Vol.276 『IT/イット “それ”が見えたら、終わり。』
マスコミ試写にて『IT/イット “それ”が見えたら、終わり。』を鑑賞。スティーヴン・キング原作のホラー映画。
静かな田舎町デリーで相次ぐ子どもの失踪事件。ビルの弟も血痕を残して行方不明となった。そのビルの前に突然現れた“それ”。ビルに恐怖を与える“それ”は、不良少年たちにいじめられるビルの仲間たちルーザーズ・クラブの前にも現れ、子どもたちは恐怖を感じ続ける。しかし、どこにでも出現する“それ”の姿は大人たちには見ることができないことを知ったルーザーズ・クラブメンバーは、“それ”に立ち向かうことを決意する……。

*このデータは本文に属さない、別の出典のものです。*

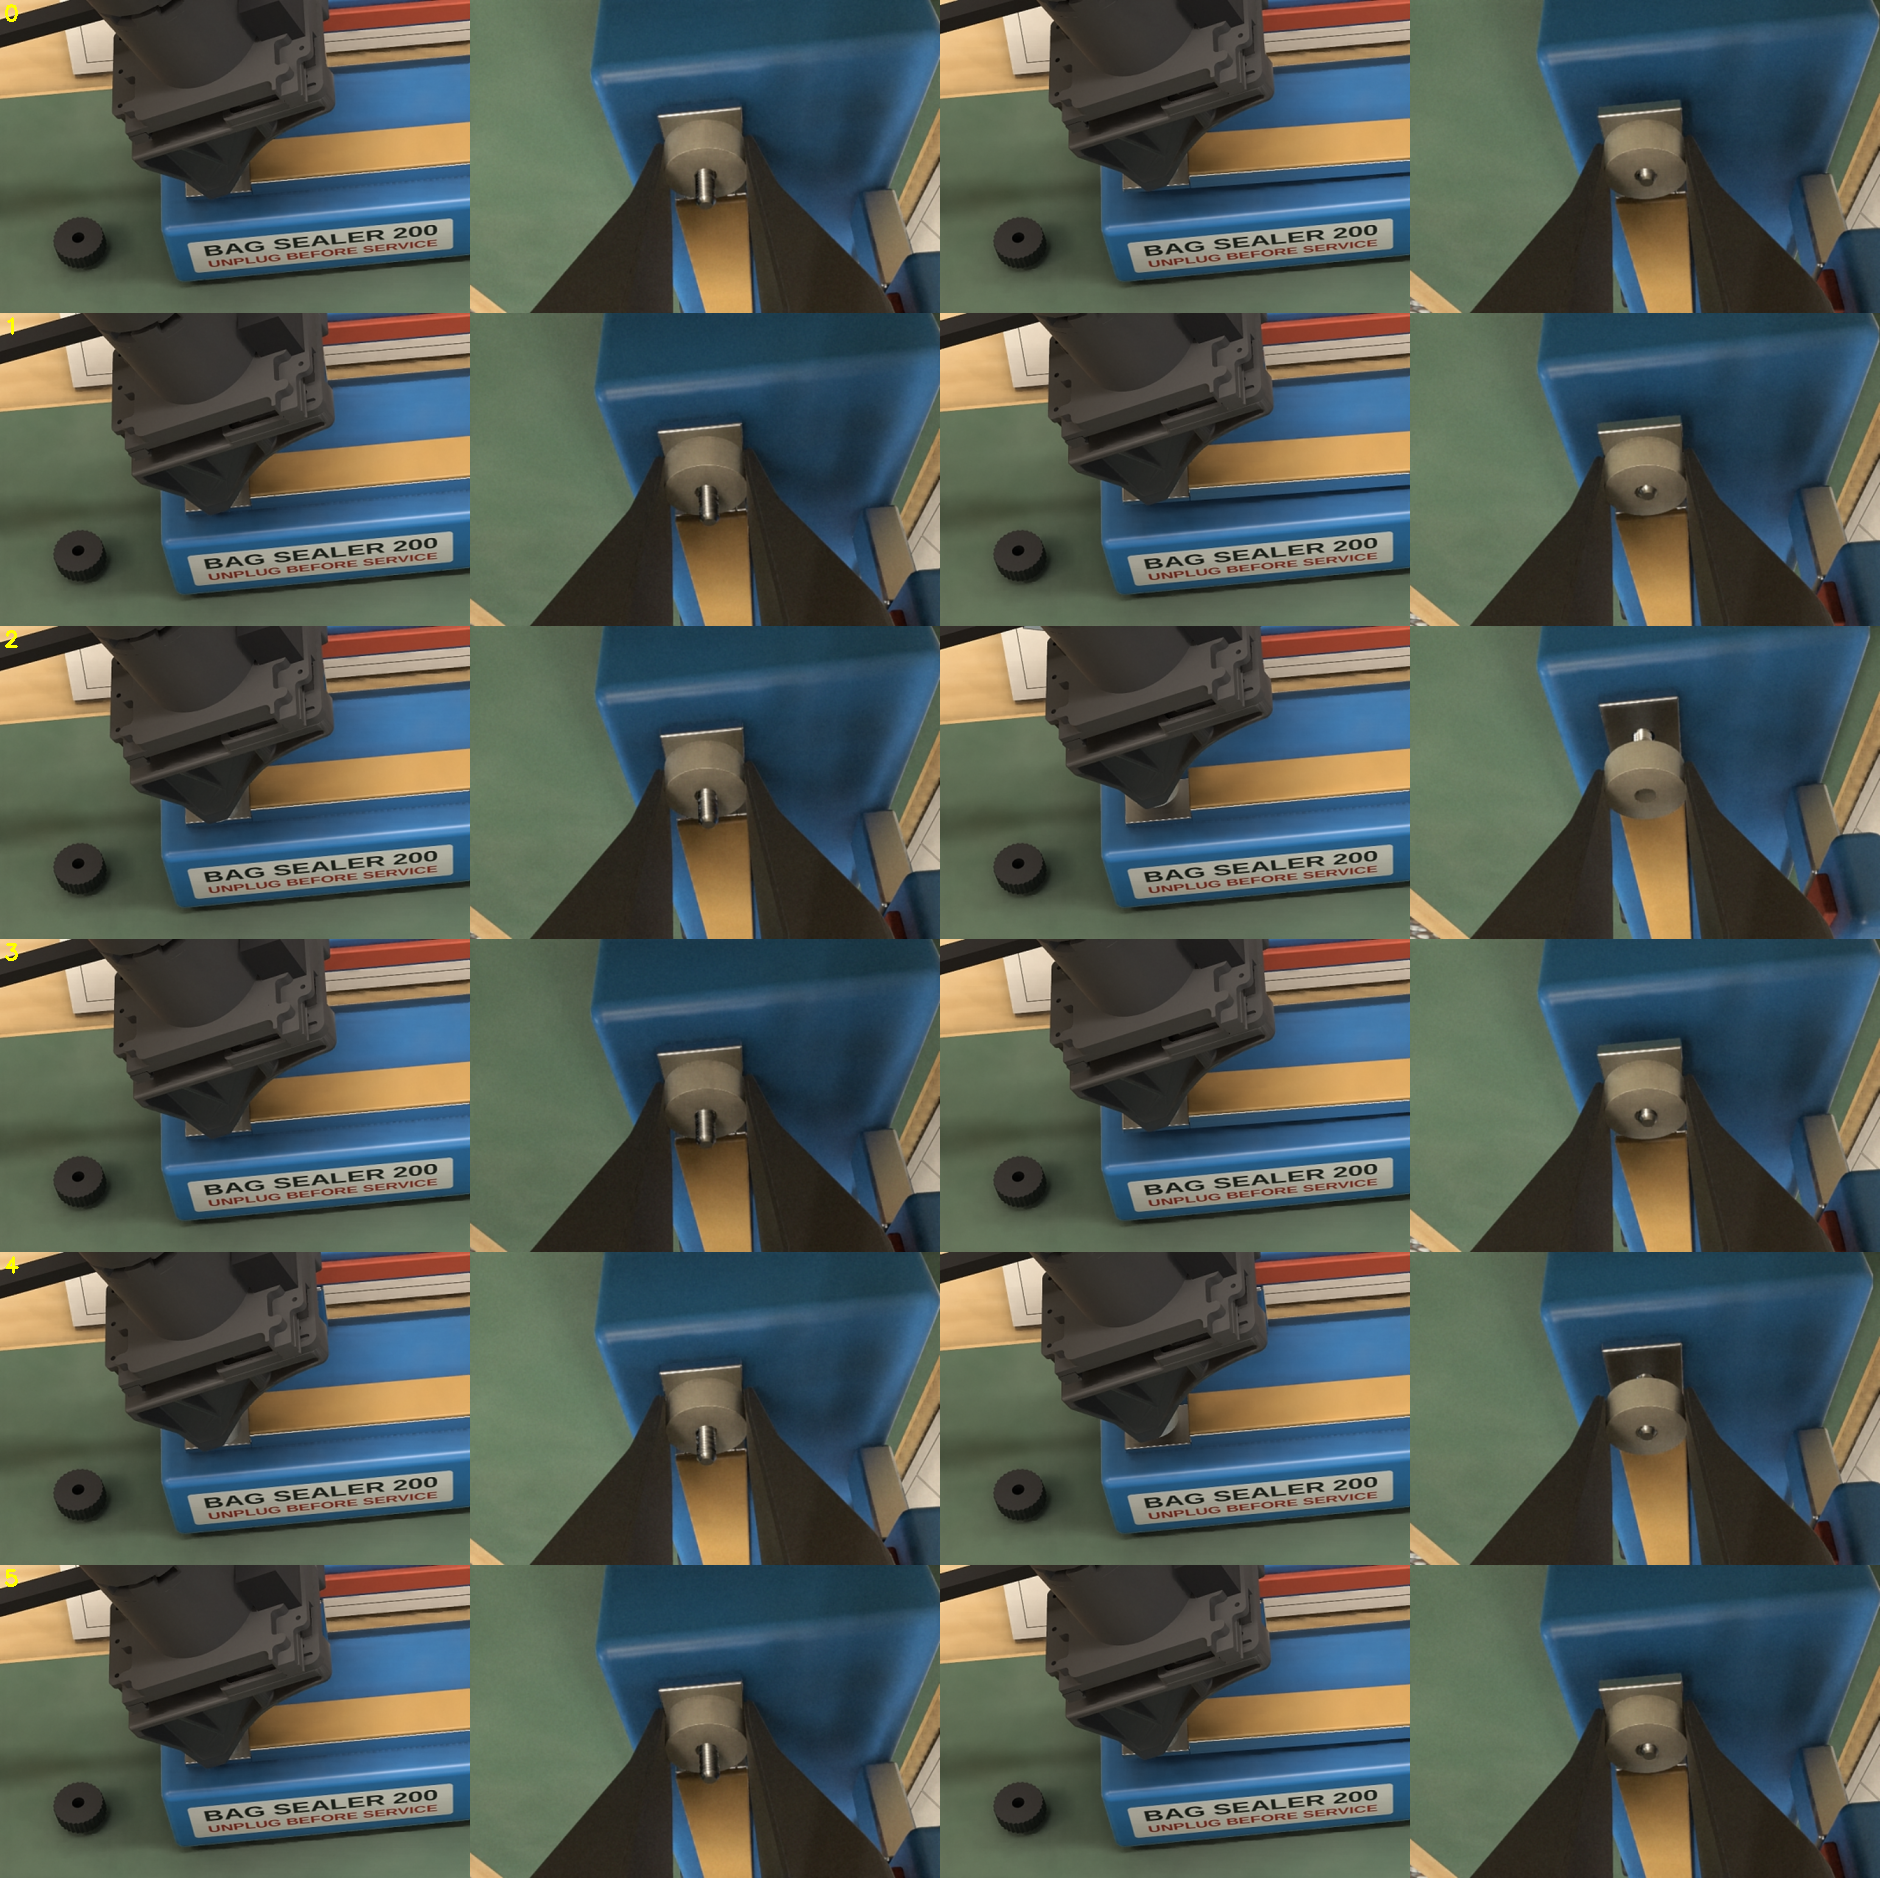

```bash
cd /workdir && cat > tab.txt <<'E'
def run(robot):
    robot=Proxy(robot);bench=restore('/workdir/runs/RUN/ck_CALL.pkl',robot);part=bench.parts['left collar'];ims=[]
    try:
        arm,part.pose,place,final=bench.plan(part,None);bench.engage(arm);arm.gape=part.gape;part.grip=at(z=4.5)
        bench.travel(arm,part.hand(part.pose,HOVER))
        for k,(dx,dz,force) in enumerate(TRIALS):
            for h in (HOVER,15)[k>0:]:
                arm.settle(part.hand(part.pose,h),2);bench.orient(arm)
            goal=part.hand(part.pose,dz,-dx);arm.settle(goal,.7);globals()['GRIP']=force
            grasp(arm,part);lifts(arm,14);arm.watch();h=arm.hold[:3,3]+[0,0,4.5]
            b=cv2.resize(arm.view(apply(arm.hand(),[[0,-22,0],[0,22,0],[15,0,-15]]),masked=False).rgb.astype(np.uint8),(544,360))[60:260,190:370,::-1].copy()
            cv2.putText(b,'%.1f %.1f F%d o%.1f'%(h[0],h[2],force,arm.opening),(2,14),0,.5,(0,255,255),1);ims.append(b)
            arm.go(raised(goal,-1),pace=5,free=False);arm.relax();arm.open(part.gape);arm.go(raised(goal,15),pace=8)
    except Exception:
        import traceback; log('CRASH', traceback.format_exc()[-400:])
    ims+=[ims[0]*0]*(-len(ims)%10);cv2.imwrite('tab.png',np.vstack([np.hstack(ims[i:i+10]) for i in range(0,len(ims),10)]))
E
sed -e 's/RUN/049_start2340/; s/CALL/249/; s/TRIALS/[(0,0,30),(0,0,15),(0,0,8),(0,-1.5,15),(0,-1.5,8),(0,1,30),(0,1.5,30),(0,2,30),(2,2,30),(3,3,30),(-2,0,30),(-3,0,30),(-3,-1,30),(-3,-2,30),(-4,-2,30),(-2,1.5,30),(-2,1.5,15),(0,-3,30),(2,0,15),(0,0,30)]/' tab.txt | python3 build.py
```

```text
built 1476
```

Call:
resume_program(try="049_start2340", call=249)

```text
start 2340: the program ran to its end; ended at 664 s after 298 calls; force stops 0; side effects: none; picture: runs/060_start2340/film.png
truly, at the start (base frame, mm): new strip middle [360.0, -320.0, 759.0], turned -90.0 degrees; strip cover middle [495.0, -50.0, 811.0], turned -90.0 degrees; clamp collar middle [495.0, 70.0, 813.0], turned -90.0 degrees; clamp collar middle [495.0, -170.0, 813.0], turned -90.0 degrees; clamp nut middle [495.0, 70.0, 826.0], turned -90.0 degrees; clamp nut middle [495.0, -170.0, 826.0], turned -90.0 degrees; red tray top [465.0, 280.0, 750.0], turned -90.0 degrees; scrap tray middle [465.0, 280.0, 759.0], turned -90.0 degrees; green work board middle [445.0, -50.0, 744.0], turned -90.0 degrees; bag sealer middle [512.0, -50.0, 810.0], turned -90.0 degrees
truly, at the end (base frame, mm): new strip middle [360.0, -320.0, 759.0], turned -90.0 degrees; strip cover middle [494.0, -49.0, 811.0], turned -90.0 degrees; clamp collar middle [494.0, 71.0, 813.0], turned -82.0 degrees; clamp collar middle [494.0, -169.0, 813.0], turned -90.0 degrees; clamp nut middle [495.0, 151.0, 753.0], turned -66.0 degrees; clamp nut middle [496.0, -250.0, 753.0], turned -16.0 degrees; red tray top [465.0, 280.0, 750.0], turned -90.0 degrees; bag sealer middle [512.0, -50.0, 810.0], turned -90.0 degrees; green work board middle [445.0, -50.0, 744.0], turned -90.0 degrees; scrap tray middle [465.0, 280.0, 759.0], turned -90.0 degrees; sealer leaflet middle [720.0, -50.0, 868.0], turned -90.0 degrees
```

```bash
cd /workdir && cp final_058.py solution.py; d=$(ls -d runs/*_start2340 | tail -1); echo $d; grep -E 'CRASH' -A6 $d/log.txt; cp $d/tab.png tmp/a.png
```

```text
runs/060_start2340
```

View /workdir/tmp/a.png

80年代にベストセラーとなった「IT」。神出鬼没でどこにでも現れ、子どもたちを恐怖のどん底に陥れるピエロ「ペニーワイズ」によって引き起こされる子どもの失踪事件を軸にしたホラー。下水道に潜んでいたかと思うと、自分の部屋やバスルームに現れたり、図書館や町の中などにも現れ、いつでもルーザーズ・クラブを監視している“それ”は、とにかく不気味で、読者のトラウマになったのがよくわかる恐怖の存在です。
その映像もショッキングな描写が多く、しかも、そういったシーンがなんの変哲もないところで突然始まったりします。ホラー映画によくありがちな、そろそろ来るな……的な空気が流れていないところで始まるので、ドキッとする映画が苦手な人はご注意を。
BGMであったり、画面に登場している人物に死角が生じていたりといったわかりやすい前触れがありません。しかも、昼間の町とか河原といった、ホラーとしてはあり得ないシチュエーションで繰り出される恐怖。これはすごいです。音響の使い方などもとてもうまかったです。
スティーヴン・キング原作の物語はこれまでにもいろいろ映像化されてきましたが、どうもB級映画っぽい作りの作品が多く、当たり外れが多いという印象を持っています。それは原作ではなく、演出であったり、視覚効果であったりという部分が大きいですね。今回の作品は……当たりです。
そして特筆すべきことは、単なるホラー映画ではなく、登場する子どもたちの描き方が素晴らしいことです。弟を亡くし、悲しみに暮れる内気なビル。ふざけてばかりのゲーム好きのリッチー。あらぬ噂を流される孤独な少女ベバリー。病弱なエディ。猜疑心の強いスタンリー。図書館に引きこもっているベン。黒人であるために疎外感を抱いているマイク。この7人一人一人の過ごしてきた環境から、その性格の成り立ちが感じられるそれぞれのエピソードなどが丁寧に描かれています。
そして、それぞれが抱える問題と“それ”の関係がきちんと見えるシナリオと、“それ”に立ち向かうにいたる過程の描写は、子どもたちの成長物語として見応えがあります。アメリカでは「ダークな『スタンド・バイ・ミー』」という表現をしているメディアがあるようですが、まさに、同じキング原作の『スタンド・バイ・ミー』を彷彿とさせる話になっています。
原作では50年代が舞台になっているのですが、これを80年代にもってきたのも正解ですね。50年代はやはり遠すぎて、昔のアメリカンホームドラマで観たような世界になってしまい、観ている側も共感しづらくなってしまうかなと。80年代であればこういう時代だったのだなとすっと入っていける感じがあります。
作品としてはホラー映画ではありますが、観終わった後、とてもさわやかな気分になれる作品なので、ホラーは苦手という人にもぜひオススメしたい映画です。むしろ、本作をホラー映画として紹介しなければならないことに少し違和感を感じるくらいです。ホラー映画であることは間違いないのですが……。
それにしても……アメリカのいじめっ子というのはどうしてああも憎たらしいんでしょうね。やることが過激だし、観ていてイラッとするというか。その分、いじめられる側であるルーザーズ・クラブに共感できるわけですけどね。
『IT/イット “それ”が見えたら、終わり。』は、11月3日から丸の内ピカデリー、新宿ピカデリーほかにて全国ロードショーです。